Главная беда руководства Вятлага, по мнению первого секретаря обкома партии, заключается в том, что оно плохо знает экономику. Добавим: весьма вероятно, что в системе ГУЛАГа хорошее знание экономики скорее вредило, чем помогало службе.

Завершая обзор основных черт лагерной "экономики", еще раз выделим следующее (в соответствии с выводами С.Кузьмина в его исследовании "Лагерники"): рабский характер труда заключенных в советских лагерях 1930-х – 1950-х годов определялся (с политической стороны) диктатурой сталинского типа, нацеленной на подавление любого инакомыслия (даже в потенции) во всех без исключения слоях общества, а со стороны экономической – усиленной (на износ) эксплуатацией основной массы лагерного "контингента" в районах, непригодных для добровольного проживания населения. Освоение этих территорий шло ценой колоссальных жертв всего "советского" народа и огромных физических лишений и тягот заключенных. Сталинско-советский режим при этом лишь примитивно использовал только мускульную энергию как мужчин, так и женщин. После эпохи "великих строек" и войны такая модель использования труда лагерников стала (окончательно и очевидно) экономически неэффективной. Но очередные волны политического террора в конце 1940-х – начале 1950-х годов по-прежнему "гнали" заключенных в ГУЛАГ с превышением всех плановых норм. Системный кризис и экономический упадок гулаговской "империи" связан с неприемлемостью в середине XX столетия классического типа рабства, ненужностью, бессмысленностью и отрицательной хозяйственной результативностью применения в огромных масштабах грубого физического подневольного труда, в том числе и прежде всего – труда заключенных.
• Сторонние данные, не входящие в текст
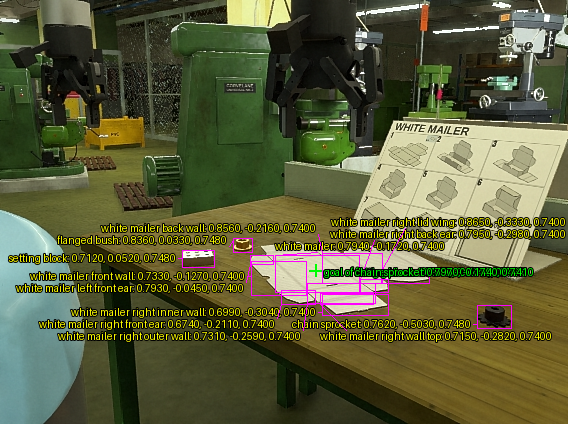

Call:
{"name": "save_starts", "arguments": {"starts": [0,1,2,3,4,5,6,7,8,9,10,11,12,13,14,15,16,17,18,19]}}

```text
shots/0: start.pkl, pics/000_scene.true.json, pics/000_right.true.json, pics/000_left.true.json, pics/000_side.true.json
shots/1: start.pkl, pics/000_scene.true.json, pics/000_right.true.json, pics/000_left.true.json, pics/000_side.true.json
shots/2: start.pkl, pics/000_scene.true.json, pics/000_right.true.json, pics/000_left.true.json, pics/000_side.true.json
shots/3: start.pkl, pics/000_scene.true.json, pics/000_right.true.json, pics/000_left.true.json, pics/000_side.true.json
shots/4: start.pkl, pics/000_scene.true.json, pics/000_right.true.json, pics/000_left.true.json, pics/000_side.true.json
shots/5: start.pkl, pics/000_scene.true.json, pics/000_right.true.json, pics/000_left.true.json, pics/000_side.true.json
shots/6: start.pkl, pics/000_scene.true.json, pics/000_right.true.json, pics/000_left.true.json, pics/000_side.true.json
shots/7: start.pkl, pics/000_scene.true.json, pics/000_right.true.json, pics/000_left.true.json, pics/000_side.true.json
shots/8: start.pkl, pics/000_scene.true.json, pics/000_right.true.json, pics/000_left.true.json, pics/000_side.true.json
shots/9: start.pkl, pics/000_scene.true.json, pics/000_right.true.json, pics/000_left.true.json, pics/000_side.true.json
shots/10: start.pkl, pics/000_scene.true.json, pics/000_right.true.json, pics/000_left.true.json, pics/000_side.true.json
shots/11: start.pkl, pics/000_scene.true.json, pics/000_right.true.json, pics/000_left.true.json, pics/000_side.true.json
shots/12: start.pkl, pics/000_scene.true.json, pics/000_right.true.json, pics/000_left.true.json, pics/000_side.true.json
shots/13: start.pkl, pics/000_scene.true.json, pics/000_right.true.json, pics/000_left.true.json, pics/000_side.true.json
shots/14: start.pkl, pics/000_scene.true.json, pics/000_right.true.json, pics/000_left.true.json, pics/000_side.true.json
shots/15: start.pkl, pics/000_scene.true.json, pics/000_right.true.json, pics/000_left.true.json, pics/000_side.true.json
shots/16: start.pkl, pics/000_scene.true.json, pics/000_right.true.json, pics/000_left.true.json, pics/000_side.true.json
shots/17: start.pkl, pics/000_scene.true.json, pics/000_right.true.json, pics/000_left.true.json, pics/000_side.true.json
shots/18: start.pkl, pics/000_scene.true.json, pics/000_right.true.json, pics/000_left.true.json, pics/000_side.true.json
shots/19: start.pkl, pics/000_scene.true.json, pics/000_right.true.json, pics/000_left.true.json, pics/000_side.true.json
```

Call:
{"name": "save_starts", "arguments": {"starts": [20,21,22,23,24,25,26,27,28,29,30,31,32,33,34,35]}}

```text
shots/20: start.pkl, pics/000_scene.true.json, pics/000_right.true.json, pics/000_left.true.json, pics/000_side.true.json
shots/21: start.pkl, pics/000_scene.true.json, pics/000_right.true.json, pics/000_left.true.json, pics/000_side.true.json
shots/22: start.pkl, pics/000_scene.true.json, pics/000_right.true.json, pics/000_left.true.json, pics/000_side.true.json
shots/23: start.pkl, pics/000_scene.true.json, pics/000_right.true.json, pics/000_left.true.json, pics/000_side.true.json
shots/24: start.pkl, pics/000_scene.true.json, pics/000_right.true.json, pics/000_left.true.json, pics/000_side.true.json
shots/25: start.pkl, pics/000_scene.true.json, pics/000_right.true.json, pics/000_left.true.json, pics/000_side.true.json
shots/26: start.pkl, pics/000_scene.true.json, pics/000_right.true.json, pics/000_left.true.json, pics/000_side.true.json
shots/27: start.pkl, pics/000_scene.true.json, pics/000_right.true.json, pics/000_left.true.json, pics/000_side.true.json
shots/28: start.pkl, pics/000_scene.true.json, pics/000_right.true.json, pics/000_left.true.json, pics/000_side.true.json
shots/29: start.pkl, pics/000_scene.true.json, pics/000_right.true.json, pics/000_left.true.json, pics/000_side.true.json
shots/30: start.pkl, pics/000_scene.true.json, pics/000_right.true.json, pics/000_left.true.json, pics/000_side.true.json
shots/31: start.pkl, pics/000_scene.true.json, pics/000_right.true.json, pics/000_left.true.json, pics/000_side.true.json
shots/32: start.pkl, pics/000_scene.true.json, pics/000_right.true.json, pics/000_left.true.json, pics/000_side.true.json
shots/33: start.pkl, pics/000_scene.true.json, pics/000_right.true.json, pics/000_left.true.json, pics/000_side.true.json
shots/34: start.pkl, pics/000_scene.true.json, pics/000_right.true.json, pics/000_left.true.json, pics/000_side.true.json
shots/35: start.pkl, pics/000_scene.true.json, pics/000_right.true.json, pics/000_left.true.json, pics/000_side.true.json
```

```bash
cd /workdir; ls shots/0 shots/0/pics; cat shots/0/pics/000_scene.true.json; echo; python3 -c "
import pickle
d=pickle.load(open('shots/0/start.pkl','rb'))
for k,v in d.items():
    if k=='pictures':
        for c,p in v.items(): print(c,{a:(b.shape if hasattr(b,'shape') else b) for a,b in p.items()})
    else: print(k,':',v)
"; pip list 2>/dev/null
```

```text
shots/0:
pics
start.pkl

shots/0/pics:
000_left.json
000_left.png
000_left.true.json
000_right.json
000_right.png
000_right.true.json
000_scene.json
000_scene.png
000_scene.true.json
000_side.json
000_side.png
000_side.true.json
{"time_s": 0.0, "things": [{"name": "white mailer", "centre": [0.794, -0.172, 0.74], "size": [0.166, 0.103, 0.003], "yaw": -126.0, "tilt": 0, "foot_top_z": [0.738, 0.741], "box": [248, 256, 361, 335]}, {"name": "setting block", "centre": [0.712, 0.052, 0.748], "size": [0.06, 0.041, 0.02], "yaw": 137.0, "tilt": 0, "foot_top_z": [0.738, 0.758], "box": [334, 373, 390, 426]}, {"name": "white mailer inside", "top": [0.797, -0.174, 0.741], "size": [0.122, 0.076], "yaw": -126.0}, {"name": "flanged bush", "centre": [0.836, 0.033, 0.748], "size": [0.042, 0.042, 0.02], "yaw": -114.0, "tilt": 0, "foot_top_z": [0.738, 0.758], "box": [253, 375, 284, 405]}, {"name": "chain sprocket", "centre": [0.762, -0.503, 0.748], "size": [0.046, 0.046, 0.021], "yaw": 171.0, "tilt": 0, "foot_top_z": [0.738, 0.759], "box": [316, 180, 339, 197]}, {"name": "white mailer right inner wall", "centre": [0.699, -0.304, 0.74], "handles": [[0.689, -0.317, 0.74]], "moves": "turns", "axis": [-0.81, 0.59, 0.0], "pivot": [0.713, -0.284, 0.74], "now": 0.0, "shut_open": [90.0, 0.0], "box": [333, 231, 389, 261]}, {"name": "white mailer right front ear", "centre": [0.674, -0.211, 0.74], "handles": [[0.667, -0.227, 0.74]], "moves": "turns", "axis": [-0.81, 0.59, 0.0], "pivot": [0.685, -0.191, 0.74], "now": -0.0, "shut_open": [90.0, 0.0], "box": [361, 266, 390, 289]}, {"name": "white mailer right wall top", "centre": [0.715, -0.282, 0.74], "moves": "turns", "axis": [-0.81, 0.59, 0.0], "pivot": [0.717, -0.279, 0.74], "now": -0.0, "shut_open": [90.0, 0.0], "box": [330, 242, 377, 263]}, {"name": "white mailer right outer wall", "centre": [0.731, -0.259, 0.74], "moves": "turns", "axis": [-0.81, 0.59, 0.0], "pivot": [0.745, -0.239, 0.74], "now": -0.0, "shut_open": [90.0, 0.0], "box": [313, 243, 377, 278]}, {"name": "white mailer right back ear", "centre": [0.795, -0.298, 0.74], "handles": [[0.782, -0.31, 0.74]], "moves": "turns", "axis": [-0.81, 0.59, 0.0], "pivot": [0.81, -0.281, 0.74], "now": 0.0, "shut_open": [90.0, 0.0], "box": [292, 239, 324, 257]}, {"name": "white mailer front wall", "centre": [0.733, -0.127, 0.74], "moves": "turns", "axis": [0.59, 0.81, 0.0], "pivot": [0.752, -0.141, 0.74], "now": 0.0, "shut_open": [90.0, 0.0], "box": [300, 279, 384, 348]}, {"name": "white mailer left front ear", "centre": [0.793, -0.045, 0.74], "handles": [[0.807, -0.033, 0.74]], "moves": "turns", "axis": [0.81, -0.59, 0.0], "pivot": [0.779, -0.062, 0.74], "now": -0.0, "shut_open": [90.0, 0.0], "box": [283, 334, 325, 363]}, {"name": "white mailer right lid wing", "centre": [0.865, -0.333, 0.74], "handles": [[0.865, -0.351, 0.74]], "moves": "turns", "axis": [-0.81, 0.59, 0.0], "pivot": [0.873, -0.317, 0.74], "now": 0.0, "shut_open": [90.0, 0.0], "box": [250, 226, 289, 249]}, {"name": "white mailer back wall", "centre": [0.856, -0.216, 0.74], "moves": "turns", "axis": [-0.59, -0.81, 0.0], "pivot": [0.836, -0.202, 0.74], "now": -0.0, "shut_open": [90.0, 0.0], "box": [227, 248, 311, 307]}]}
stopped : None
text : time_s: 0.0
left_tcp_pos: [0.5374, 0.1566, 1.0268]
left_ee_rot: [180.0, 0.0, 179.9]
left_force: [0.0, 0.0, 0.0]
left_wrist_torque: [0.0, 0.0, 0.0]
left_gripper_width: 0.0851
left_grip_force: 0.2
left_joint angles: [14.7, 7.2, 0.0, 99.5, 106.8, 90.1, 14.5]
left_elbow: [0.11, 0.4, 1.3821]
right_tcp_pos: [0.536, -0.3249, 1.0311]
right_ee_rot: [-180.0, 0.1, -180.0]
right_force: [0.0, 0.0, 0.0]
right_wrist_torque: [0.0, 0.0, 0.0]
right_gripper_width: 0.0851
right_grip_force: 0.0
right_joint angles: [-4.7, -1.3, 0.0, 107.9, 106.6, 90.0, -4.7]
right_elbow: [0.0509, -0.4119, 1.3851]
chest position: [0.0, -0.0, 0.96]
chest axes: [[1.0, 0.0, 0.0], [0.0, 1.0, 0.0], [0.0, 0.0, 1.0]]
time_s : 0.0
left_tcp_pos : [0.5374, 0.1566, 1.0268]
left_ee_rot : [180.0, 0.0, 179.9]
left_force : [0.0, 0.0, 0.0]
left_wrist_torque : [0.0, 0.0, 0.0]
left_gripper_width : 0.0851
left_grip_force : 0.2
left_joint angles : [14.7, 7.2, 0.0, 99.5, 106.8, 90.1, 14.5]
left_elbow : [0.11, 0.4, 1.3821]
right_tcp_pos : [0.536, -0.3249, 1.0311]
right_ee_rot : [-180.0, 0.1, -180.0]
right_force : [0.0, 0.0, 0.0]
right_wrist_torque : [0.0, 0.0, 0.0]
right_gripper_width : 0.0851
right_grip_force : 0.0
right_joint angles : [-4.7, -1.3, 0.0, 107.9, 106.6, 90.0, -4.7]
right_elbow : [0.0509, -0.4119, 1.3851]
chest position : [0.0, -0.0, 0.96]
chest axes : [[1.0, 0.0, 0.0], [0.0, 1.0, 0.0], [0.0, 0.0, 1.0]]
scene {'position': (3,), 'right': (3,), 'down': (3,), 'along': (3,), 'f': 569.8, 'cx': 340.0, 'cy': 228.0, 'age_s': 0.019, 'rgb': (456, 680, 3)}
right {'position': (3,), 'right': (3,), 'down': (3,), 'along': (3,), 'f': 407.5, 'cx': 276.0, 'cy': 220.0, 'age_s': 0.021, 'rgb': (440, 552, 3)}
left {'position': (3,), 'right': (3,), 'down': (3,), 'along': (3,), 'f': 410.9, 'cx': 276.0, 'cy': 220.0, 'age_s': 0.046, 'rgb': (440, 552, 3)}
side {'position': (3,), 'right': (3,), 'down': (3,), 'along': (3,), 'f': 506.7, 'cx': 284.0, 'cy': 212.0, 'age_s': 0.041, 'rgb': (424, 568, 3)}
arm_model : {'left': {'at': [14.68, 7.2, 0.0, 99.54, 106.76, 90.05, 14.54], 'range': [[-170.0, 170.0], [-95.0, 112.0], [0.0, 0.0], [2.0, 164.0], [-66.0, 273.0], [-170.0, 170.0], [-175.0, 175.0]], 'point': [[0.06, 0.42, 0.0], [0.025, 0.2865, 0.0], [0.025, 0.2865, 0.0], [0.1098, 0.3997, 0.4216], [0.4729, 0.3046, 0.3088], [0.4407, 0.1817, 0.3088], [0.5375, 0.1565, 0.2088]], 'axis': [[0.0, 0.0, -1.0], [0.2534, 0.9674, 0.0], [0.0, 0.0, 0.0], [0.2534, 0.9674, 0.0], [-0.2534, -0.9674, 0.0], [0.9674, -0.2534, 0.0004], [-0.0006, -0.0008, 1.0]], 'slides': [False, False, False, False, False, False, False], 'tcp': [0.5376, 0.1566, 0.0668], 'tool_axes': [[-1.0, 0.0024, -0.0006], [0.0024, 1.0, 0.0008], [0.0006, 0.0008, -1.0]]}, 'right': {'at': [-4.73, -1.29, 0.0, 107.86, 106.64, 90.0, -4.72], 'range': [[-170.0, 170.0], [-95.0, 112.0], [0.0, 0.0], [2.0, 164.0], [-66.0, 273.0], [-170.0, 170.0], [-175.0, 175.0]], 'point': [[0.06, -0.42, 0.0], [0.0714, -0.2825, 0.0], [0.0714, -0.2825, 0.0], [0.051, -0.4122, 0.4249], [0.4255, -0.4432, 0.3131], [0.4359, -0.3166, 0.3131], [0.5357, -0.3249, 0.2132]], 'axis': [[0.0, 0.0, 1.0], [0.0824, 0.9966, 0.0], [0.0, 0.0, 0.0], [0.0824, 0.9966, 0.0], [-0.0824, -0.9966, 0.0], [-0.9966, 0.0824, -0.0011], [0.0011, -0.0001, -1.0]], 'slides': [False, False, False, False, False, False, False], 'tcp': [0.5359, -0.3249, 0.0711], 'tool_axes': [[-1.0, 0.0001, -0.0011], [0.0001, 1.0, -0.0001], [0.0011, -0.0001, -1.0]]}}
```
В условиях сталинско-советского режима любой гражданин (от дворника до министра) мог в любой момент стать рабом государства, внезапно лишиться всех прав, имущества, жилья, репутации – и быть брошенным на лесоповал (под "зеленый расстрел" – как это называли в лагерях) или в рудники (под "сухой расстрел"). Непредсказуемость и неожиданность сталинских репрессий действительно парализовывали мышление и волю всех слоев "советского" общества – то, в чем нет внутренней логики, понять невозможно.